As it turns out, experimenting with a person’s ability to lie is very difficult when there is no one to lie to. Sure, the little fox was good company on the journey, but it wasn’t exactly sapient. It couldn’t communicate with him in any meaningful way.

Although Will did manage to figure something out. He was able to say incorrect things, as long as he didn’t know they were wrong. For example.

If someone asked him something he thought he knew, perhaps the time of day. He could answer them incorrectly as long as he truly believed what he was saying was true.

This meant that his inability to lie only extended so far as what he thought was true. It didn’t work in absolutes and rather from his perspective.

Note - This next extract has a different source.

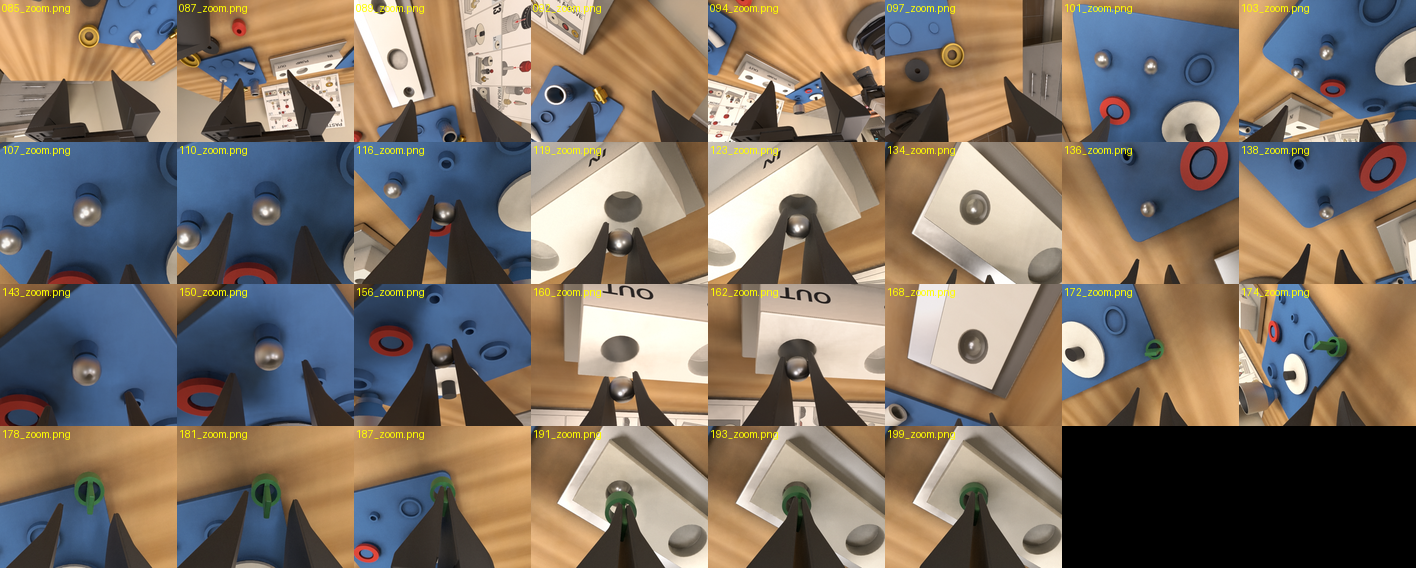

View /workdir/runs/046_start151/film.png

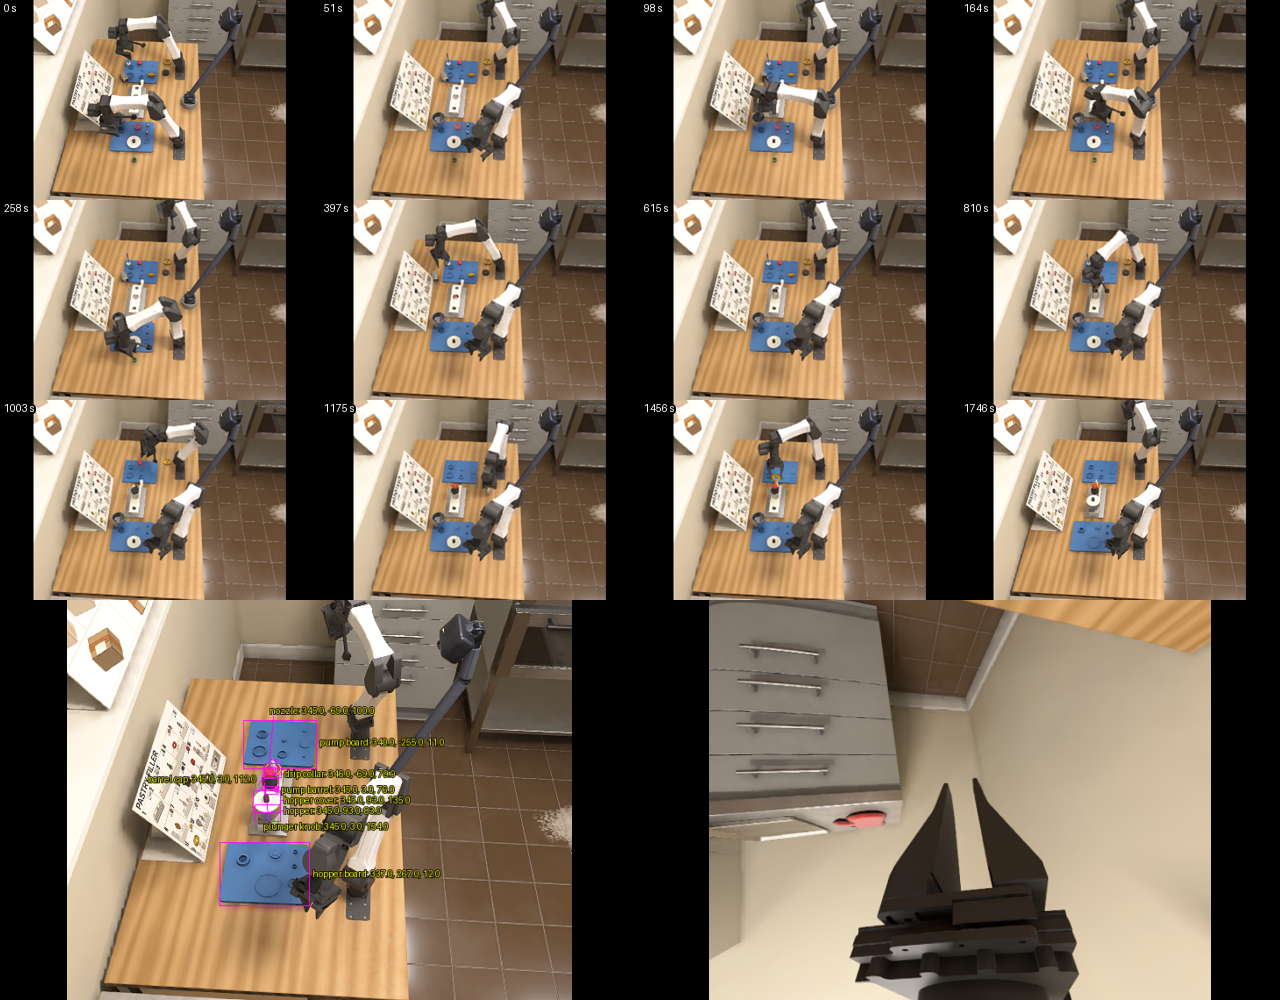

Other than that, he made very little progress and decided to shelve the experimentation until he came across a suitable partner. Preferably someone who could talk.

As he was pondering the ramifications of this fact, he stumbled on the road, his foot hitting a plank of wood that was wedged between two rocks on the overgrown road.

Catching himself, Will found his balance and glared at the plank that tripped him. His glare quickly morphed into shock when he noticed that it was a hand-cut wooden plank, something that could only have been man-made.

Looking further down the road, he searched for where this plank could have come from. He had a pretty good idea of planks source since there shouldn’t be any houses this far from any villages.

Sure enough, further down the road, he came across a ruined wagon, overturned and wedged into a ditch, it was missing half of its base and one whole side, presumably shredded by the raging winds that had torn through this area.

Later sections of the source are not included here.